Over the past few weeks, a once unthinkable parable about the green transition has played out in Texas, the very picture of a recalcitrant red state soaked with fossil fuel. Legislators friendly to the oil and gas business staged a desperate fight with the market — and lost.
This is one fight in one state legislature, but it marks a much larger phase shift. Clean energy provided about 25 to 30 percent of Texas power last year, up from less than 1 percent in 2002. So Republicans in the State Legislature, following the lead of the climate skeptic Gov. Greg Abbott, launched a counteroffensive, putting forward a series of bills to undermine renewables, prop up fossil fuel production and effectively kill clean energy in the state.

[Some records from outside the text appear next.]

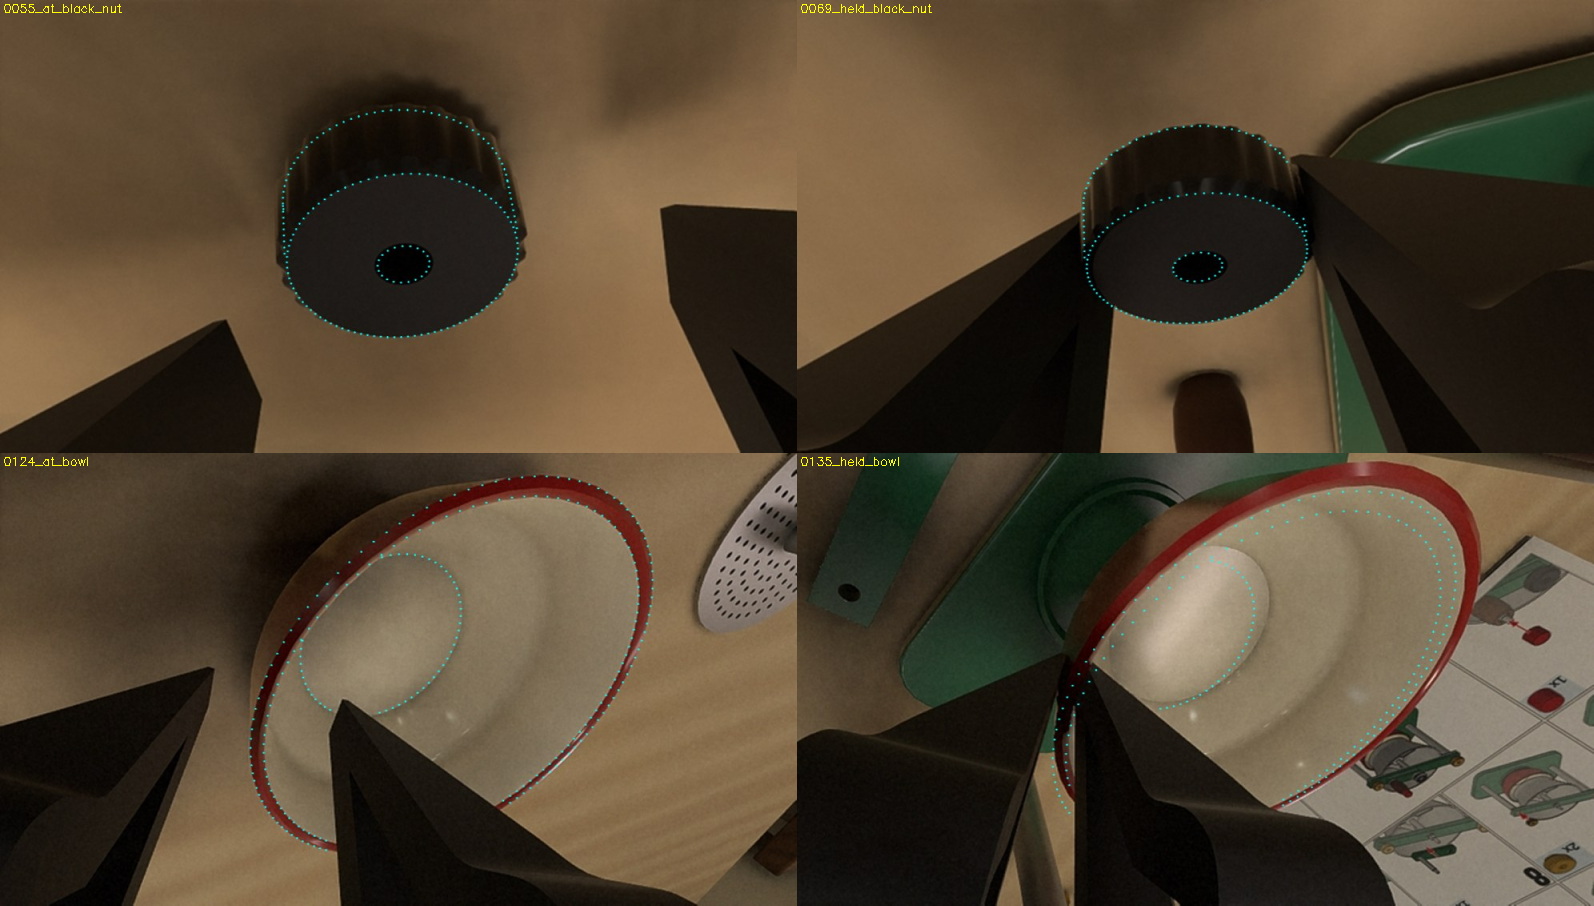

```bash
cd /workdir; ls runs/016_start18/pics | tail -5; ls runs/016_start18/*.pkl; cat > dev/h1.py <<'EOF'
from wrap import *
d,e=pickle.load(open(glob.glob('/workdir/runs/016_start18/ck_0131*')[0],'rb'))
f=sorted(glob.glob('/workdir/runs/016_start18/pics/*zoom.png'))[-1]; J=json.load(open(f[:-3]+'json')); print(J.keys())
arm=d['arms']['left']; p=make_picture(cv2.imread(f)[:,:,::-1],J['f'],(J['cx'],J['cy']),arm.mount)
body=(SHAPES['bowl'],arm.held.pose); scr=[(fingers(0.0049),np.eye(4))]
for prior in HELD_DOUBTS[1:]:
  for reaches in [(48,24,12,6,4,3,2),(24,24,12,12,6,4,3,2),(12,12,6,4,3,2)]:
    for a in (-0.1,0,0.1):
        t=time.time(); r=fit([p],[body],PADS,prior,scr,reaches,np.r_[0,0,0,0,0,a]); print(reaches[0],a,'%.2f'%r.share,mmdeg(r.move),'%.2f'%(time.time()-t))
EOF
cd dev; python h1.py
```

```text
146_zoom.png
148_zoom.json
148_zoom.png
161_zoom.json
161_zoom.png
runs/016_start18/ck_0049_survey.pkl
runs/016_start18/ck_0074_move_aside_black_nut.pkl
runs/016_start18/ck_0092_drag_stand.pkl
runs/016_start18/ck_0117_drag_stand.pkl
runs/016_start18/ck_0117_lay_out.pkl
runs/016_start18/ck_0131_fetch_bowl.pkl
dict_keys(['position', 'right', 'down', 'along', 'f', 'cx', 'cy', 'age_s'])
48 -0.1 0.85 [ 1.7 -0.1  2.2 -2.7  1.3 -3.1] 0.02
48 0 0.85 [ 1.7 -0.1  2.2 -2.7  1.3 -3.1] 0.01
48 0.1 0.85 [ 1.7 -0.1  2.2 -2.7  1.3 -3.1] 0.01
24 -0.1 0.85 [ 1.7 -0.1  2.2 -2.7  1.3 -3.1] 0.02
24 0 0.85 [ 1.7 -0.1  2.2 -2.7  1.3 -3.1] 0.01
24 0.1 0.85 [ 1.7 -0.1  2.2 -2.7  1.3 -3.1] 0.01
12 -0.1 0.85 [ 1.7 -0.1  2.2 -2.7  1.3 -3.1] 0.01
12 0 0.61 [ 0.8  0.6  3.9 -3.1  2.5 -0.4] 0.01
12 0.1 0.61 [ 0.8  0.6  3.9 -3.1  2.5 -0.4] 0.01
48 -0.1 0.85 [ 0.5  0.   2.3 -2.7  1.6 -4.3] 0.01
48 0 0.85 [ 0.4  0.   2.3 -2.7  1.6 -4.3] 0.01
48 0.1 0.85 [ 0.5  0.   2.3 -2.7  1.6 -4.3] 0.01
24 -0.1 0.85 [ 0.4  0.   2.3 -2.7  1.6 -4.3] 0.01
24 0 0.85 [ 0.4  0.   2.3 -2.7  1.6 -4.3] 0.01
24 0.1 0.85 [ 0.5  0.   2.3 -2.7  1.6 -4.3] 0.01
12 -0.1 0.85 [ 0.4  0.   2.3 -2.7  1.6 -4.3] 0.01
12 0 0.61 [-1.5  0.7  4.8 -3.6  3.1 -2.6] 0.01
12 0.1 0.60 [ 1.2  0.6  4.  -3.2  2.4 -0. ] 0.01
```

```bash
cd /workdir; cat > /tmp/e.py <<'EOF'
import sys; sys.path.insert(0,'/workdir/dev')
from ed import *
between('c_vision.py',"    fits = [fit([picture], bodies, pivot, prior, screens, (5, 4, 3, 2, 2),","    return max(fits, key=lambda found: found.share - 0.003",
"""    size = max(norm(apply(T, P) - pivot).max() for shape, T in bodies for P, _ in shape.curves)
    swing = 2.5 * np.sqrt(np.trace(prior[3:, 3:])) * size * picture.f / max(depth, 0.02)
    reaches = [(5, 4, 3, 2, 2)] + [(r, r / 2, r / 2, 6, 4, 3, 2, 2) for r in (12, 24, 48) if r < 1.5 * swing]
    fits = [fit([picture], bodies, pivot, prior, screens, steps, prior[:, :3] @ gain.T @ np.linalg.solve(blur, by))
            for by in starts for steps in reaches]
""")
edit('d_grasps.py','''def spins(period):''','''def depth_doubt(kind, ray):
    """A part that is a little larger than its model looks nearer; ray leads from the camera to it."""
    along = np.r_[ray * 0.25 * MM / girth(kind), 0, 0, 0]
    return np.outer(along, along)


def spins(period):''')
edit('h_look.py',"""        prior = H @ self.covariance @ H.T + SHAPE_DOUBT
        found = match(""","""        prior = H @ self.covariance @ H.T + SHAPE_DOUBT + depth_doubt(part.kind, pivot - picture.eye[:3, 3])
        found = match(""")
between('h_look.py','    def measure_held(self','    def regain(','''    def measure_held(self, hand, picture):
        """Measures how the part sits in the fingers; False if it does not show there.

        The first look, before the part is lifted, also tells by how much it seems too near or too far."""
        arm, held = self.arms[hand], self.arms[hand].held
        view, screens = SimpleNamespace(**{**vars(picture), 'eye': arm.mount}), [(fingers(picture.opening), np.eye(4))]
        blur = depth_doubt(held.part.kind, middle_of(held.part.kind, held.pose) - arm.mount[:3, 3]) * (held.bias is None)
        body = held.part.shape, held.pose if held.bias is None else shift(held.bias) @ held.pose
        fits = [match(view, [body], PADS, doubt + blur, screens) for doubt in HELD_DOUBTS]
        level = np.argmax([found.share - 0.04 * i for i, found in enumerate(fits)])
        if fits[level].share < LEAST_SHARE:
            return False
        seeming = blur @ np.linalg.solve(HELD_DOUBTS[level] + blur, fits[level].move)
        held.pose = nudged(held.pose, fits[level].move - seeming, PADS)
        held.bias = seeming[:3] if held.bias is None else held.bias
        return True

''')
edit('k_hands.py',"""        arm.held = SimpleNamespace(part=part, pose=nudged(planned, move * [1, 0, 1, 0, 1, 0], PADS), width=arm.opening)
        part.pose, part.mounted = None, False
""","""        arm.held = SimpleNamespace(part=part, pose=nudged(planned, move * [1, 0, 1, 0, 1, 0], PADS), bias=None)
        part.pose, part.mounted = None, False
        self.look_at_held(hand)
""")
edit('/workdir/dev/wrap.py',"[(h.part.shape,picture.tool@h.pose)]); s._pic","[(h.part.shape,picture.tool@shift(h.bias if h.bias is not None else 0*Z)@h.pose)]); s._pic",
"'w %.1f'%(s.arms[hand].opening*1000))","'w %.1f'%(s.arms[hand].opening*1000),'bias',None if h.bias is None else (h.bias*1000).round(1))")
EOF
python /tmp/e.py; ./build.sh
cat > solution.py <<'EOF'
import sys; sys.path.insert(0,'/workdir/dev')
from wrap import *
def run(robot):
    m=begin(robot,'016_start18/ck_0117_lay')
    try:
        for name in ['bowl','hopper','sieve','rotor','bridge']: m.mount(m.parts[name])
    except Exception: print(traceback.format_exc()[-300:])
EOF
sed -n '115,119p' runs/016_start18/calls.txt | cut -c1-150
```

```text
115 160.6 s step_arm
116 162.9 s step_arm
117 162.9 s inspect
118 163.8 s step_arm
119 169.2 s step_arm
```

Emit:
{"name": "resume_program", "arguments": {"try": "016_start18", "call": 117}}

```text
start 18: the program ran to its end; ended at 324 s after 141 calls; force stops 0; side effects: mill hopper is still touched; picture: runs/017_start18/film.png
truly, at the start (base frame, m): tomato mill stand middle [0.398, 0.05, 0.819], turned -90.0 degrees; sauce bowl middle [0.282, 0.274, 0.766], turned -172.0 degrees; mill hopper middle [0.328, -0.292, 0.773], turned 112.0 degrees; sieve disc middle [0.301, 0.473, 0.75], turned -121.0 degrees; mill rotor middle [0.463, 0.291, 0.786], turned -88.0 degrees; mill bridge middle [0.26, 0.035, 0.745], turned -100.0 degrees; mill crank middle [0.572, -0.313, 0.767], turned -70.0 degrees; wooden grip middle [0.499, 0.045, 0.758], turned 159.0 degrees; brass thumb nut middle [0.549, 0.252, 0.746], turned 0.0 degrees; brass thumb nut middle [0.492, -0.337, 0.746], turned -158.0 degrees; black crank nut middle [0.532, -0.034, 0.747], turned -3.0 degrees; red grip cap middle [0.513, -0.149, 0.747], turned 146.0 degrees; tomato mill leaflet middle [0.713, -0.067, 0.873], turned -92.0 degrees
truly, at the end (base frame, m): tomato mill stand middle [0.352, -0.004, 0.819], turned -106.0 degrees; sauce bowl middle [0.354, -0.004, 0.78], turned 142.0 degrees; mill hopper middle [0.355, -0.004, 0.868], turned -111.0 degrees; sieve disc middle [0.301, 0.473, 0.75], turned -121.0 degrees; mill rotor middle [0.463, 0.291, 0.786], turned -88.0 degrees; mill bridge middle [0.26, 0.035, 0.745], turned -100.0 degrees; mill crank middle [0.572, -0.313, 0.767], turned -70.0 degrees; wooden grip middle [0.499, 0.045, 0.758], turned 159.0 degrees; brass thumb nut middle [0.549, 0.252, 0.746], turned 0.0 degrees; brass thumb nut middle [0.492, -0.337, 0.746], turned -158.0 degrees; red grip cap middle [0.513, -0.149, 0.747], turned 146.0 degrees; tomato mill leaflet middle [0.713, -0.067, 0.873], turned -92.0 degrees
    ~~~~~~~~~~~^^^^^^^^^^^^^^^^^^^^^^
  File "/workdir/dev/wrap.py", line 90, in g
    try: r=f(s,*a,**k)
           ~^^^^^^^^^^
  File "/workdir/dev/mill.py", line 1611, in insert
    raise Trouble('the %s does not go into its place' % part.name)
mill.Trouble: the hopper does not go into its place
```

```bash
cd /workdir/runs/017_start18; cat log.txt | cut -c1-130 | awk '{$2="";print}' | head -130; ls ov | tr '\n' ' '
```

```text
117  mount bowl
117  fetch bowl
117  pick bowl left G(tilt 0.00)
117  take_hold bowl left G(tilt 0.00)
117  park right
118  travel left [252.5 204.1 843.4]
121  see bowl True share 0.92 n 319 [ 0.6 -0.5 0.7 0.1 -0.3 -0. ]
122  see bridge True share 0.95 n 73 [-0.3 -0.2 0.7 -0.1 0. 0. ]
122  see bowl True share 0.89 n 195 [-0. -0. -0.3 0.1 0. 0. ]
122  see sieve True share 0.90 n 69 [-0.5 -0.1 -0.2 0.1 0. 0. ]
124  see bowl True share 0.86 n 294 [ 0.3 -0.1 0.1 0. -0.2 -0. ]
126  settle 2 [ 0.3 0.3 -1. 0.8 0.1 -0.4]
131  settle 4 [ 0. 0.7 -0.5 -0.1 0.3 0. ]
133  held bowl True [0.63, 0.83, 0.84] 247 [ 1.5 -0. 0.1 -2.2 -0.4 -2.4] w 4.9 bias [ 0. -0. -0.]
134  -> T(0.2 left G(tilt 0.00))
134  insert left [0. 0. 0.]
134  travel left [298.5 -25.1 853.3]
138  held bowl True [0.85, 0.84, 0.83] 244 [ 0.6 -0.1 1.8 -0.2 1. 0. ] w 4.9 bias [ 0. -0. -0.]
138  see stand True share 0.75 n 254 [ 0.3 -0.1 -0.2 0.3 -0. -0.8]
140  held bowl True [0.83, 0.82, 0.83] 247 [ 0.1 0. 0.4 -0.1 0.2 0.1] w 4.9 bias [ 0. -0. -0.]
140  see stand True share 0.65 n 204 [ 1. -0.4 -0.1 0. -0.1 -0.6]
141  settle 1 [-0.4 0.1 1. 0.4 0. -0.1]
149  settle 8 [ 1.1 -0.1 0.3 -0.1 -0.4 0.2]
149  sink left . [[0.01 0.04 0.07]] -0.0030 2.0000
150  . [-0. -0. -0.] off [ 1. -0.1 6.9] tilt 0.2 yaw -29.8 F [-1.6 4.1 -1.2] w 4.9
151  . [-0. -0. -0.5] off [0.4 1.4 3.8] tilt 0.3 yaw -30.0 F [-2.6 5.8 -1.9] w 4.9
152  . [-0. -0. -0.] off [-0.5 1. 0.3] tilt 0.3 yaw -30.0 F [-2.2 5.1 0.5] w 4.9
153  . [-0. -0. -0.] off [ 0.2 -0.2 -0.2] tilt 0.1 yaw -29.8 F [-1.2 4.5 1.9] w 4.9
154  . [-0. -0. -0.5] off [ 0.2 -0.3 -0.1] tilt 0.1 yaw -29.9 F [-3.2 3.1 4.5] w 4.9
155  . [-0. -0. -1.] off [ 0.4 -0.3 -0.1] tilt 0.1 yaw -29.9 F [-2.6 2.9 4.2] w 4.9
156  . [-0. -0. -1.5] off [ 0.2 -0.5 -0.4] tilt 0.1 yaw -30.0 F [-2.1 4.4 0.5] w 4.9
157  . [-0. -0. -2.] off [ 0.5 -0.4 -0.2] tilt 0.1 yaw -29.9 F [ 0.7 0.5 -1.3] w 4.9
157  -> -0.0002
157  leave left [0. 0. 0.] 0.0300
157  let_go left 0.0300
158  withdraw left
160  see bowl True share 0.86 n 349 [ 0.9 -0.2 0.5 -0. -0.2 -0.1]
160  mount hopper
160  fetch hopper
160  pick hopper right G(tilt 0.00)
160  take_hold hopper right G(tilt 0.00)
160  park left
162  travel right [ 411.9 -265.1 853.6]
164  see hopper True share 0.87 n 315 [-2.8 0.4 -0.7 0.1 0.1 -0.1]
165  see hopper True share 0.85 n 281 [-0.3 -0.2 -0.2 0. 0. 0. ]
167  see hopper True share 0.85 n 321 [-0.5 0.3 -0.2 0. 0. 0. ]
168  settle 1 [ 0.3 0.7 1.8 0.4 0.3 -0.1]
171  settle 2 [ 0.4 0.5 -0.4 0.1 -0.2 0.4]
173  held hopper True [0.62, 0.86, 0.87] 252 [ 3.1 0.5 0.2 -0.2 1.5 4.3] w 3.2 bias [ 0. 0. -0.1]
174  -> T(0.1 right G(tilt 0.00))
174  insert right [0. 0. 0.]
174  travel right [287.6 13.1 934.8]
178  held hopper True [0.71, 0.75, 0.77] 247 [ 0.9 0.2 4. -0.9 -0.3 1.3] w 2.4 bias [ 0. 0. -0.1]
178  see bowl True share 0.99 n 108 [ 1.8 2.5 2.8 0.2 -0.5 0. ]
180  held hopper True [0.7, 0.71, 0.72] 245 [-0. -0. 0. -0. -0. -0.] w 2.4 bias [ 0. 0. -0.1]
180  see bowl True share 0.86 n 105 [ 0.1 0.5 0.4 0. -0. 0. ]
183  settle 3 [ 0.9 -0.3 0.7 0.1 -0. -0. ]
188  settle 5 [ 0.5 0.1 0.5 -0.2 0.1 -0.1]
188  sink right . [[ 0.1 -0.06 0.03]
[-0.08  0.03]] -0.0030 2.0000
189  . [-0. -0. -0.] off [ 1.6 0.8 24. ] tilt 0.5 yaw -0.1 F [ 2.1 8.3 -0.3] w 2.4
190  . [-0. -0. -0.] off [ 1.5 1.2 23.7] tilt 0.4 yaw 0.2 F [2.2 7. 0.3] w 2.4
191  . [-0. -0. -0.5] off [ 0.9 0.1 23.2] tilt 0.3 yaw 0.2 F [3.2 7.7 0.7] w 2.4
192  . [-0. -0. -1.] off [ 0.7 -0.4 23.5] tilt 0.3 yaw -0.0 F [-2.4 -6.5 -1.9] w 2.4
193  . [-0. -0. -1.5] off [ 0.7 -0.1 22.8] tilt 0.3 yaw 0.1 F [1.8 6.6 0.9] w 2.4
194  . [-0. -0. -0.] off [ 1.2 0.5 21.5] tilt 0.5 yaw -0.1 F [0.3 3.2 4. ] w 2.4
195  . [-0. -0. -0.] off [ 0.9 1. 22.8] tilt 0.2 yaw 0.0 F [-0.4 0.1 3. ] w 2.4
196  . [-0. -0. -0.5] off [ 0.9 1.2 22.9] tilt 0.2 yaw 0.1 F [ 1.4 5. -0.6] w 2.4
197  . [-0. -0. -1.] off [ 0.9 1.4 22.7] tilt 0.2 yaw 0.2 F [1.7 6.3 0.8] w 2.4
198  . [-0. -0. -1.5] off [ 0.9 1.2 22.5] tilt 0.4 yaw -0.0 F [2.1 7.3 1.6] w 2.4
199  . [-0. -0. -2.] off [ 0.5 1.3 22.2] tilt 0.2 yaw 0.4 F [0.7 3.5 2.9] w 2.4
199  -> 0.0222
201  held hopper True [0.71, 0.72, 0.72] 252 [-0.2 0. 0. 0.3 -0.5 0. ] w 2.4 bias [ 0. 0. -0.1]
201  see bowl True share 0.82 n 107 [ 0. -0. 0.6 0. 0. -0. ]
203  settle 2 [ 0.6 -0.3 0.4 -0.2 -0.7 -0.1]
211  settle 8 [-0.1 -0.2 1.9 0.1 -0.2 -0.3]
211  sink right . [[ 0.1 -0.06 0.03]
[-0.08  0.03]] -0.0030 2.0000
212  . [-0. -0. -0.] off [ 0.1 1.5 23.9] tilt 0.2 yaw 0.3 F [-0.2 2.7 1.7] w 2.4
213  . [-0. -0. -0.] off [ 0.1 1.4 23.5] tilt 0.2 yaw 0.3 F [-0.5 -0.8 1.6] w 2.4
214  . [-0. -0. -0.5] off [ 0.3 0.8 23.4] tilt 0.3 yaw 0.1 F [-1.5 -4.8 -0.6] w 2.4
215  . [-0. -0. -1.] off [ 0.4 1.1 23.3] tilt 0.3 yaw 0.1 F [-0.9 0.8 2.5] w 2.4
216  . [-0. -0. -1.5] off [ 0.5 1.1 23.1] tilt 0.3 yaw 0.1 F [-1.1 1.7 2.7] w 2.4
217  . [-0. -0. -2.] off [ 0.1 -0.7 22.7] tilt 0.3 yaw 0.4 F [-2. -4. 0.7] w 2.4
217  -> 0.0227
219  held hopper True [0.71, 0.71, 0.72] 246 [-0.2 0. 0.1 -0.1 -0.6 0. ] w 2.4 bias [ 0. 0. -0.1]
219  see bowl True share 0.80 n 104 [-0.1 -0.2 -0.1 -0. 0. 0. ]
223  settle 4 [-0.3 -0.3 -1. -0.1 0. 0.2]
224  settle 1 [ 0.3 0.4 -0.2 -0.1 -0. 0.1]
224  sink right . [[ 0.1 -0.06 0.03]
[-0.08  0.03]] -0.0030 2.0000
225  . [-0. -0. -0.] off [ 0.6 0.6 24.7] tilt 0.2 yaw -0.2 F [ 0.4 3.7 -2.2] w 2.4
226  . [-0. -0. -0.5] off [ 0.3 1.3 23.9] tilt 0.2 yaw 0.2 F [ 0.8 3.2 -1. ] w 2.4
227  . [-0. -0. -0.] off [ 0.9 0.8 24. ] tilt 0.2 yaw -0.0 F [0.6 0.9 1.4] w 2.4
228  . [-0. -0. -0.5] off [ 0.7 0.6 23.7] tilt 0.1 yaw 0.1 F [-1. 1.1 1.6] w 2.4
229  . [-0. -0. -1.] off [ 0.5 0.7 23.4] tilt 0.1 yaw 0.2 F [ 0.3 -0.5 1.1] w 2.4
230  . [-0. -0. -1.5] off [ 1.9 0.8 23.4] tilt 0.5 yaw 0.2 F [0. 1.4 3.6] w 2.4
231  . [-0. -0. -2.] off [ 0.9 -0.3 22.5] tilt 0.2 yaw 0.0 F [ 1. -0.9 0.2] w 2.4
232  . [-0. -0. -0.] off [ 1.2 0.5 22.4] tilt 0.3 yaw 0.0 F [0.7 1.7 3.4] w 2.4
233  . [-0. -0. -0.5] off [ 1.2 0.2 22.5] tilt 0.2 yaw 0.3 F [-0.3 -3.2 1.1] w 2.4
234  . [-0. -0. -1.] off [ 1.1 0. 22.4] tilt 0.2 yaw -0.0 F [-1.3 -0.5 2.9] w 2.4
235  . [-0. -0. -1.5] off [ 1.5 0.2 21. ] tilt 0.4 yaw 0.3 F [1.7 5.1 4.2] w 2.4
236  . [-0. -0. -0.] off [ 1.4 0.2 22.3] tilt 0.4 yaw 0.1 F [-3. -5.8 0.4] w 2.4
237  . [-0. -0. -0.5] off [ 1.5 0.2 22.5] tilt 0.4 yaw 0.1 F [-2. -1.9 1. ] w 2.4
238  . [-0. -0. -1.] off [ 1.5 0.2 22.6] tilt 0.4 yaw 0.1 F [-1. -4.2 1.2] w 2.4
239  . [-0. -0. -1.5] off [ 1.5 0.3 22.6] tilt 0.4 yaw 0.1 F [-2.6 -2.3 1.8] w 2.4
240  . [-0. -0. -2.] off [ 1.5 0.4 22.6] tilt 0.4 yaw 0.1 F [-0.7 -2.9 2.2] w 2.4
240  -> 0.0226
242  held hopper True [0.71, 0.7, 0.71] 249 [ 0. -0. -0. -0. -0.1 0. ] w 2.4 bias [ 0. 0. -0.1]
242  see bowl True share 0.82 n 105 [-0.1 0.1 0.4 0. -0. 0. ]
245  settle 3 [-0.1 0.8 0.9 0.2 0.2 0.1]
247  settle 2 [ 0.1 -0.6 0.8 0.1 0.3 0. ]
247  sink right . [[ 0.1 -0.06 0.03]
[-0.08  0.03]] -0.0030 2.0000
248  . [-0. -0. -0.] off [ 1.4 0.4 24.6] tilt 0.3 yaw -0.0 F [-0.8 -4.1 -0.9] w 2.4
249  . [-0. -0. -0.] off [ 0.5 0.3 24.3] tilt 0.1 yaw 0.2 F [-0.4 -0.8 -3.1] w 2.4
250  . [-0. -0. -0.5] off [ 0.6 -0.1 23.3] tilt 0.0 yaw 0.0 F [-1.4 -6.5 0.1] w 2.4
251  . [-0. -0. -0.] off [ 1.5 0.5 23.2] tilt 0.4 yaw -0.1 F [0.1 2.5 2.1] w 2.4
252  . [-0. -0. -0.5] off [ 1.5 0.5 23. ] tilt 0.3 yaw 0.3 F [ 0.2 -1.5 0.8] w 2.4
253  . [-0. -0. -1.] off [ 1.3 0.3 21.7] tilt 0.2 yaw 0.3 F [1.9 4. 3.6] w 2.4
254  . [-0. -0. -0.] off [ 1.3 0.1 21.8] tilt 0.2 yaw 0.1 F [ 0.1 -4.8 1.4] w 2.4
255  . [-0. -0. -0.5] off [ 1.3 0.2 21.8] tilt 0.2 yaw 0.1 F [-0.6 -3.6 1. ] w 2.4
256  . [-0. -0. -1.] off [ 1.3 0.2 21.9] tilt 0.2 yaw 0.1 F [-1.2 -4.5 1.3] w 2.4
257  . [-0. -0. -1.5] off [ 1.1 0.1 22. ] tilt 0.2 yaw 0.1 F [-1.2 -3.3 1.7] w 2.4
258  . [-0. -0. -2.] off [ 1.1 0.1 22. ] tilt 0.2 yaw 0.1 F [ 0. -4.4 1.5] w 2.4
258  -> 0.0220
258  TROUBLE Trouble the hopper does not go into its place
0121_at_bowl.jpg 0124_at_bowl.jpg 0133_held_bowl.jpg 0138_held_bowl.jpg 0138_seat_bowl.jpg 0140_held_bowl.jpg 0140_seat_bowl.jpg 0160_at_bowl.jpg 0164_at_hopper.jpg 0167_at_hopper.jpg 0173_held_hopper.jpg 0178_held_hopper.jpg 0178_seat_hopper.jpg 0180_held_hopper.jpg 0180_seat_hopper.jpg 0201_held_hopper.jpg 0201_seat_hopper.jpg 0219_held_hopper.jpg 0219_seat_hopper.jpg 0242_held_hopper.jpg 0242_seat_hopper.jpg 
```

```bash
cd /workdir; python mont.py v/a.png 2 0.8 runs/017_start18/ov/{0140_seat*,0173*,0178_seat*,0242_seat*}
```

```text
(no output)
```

At first blush, it looked as if it would be the same old story — conservatives fighting green energy — with an inevitable-seeming conclusion. But then?
“A remarkable coalition of environmentalists, industry organizations and business groups — including more than 50 chambers of commerce, manufacturers, generators, oil and gas advocates and others — stopped very real efforts to shut down the renewable energy industry in Texas,” the energy consultant Doug Lewin wrote when the legislation was defeated, singling out the “pro-business, anti-nonsense Republican” state representative Todd Hunter of Corpus Christi for his relentless emphasis on the question of what handicapping renewables would cost Texas consumers.
Hunter knew that undermining green energy would lead to higher energy bills and slower economic growth. And he had recent history on his side. Last year, according to analysis by Idea Smiths, existing wind and solar power reduced the state’s wholesale energy spending by about $11 billion — almost three times the savings of the previous year. According to research by Energy Innovation, the green-energy tax credits in the Inflation Reduction Act are poised to create more than 100,000 jobs in Texas by 2030 — which would add more than $15 billion to the state economy over that time.
The gains are estimated to be similar in Florida, where Energy Innovation projects more than 85,000 new jobs and $10 billion in state G.D.P. gains by 2030. But it’s not just a couple of red states: The logic of the energy transition has been transformed across the country.
A decade ago, after the collapse of the Waxman-Markey cap-and-trade bill, it seemed intuitive to most Americans that without expensive political interventions and market manipulations, market forces and consumer preference would keep fossil fuels dominant in America, leaving green energy for the moralists and the saints. It was a caricature, even then, but a common one: that fossil fuels had every competitive advantage, and that green energy couldn’t thrive in the status-quo environment, requiring instead political interventions and market manipulations to clear a path toward viability.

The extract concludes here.